NB: a prod system of 5k nodes can't just be thrown together and hit ScalableBFT's top numbers of 8k/s... we'd need so serious messaging solutions like those used in HF trading because there isn't a good open source UDP-like broadcast messaging system and bandwidth will be a problem. Scalable was designed with broadcast being needed as scale in mind (though it works fine up to 500 nodes so long as you have fat enough pipes). Also, we measure performance inclusive of the smart contract code itself. Pact is fast (~10-100x faster than EVM and getting faster for similar workloads) but if you have heavy logic on chain, it will impede performance. There's no magic bullet, besides dep-graph drawing for parallel exec which only helps non-sequential workloads, to this problem.

## Business reasons besides just a multi-admin use case

1. On-click real-time reg oversite: just put a node (read only probably) in their data center and give them the right keys. They now have full oversite into the entire chain.

2. Servicing semi standardized markets: there are a bunch of use cases where a unified market/settlement tech stack hasn't been built because the assets in that market, unlike say equities, are all just a little bit different. Think exotic OTC derivatives contracts -- the deal you did today is pretty close to the deal you did yesterday, but not close enough (some new parameters or something) that you don't bother to build a unified stack for them. Instead, each party does their own thing. Not the best example because the best ones are ones we're working on actively.

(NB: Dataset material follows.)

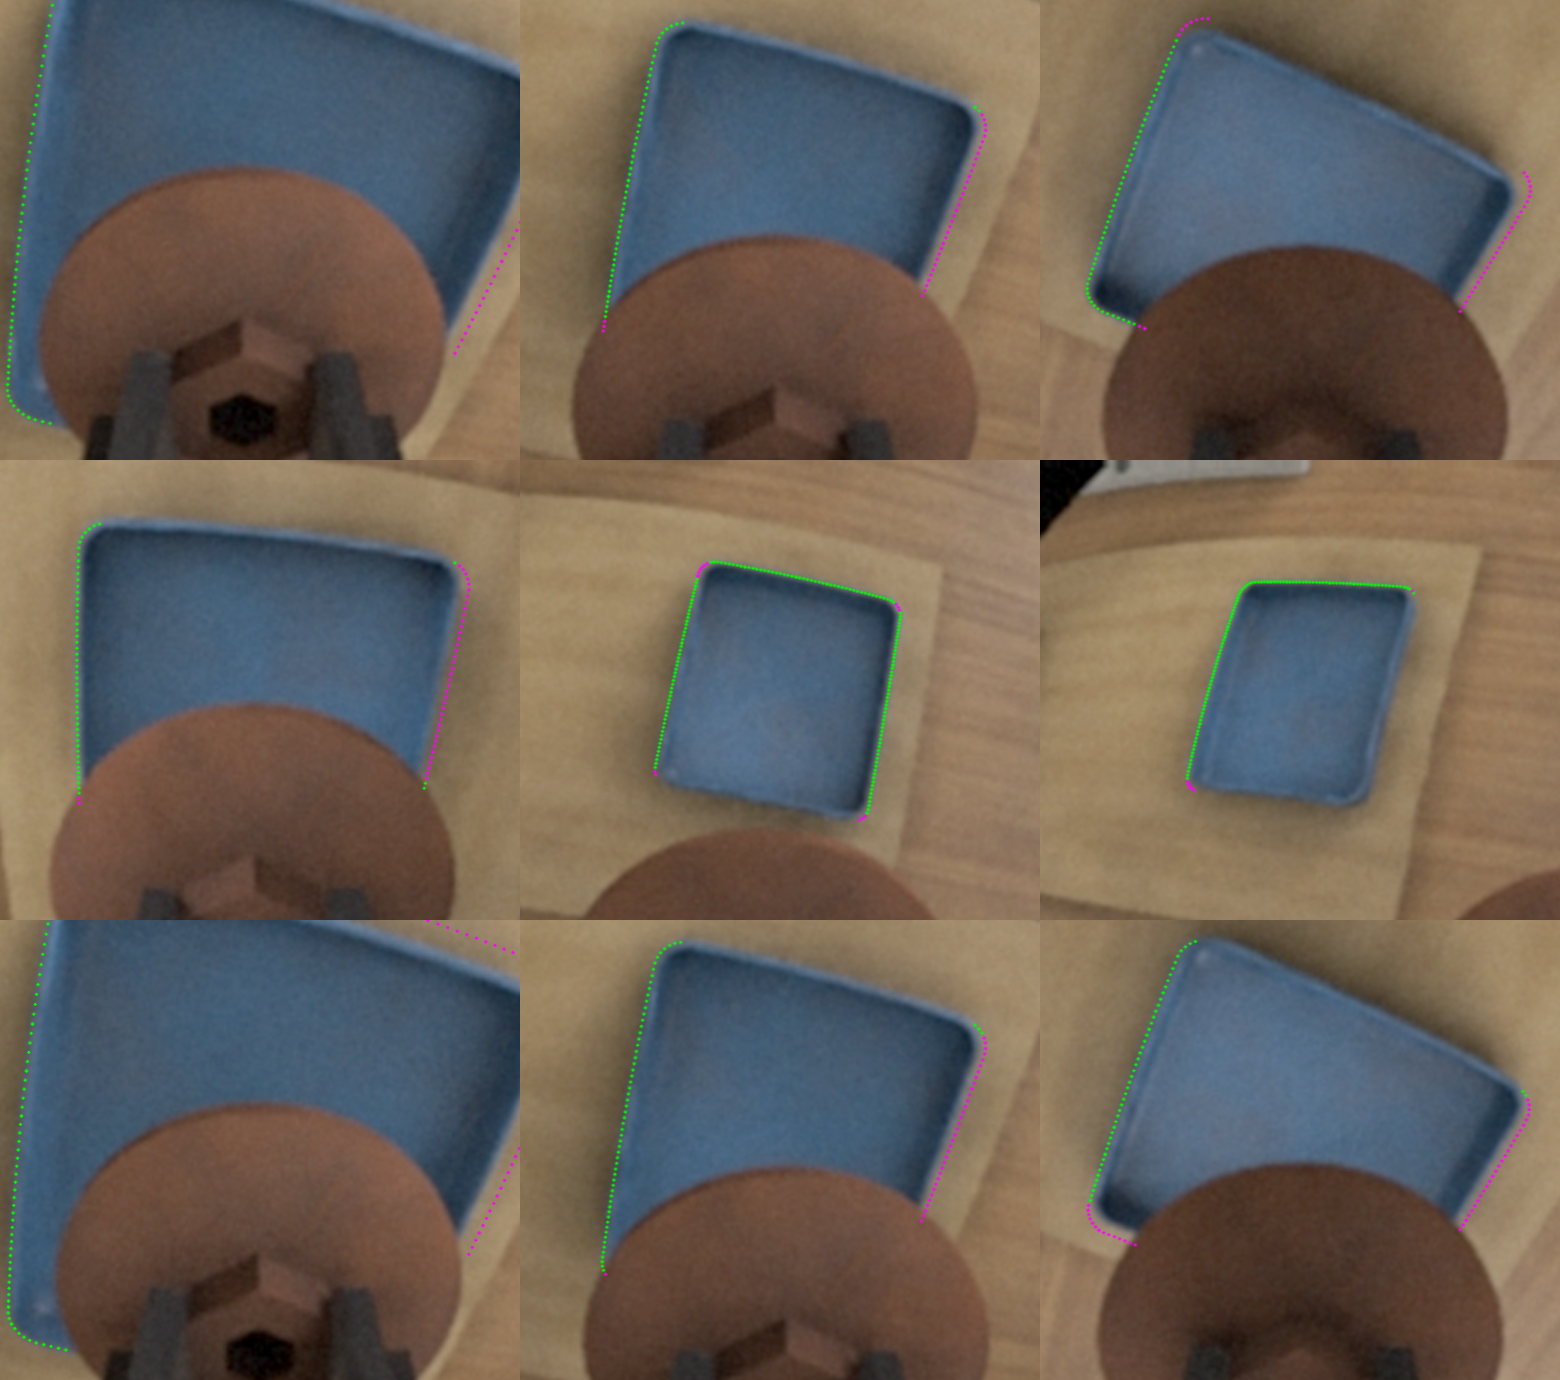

3. Lower-bound for how bad a system can ever be: This is the longest-term possible market strategy where the tl;dr is that a private blockchain gives you SO MUCH by default that it makes sense to use one internally (like consul) from the start. It fully upfronts a massive amount (disaster recovery, high availability, distributed, perfect replication, etc. are all commoditized) that if we make the part the user sees simple and safe enough (Pact is really easy to write + is formally verifiable) + useful enough (the contract is your REST API + DB integration) that it becomes an attractive substrate to write apps on from day one. The market, and tech, will need to mature a lot before this happens though. See the most over powered todoMVC here: https://github.com/kadena-io/pact-todomvc

> Doesn't it become vulnerable due to available resource to out pace the block chain?

If you mean w.r.t. mining it would, but mining abjectly fails in private contexts http://kadena.io/blog/MiningInPrivate.html ; if you mean that it can't handle the throughput, then I'd say it's deterministic so you can shard out as needed (like we do in trading systems/everywhere today).

> Are there companies looking to secure intercompany transactions?

Yes, but you can do that with an API already. It's more about the added utility of having something so robust that you can also represent workflows directly on (vs having to make a new endpoint and a new service behind it every time).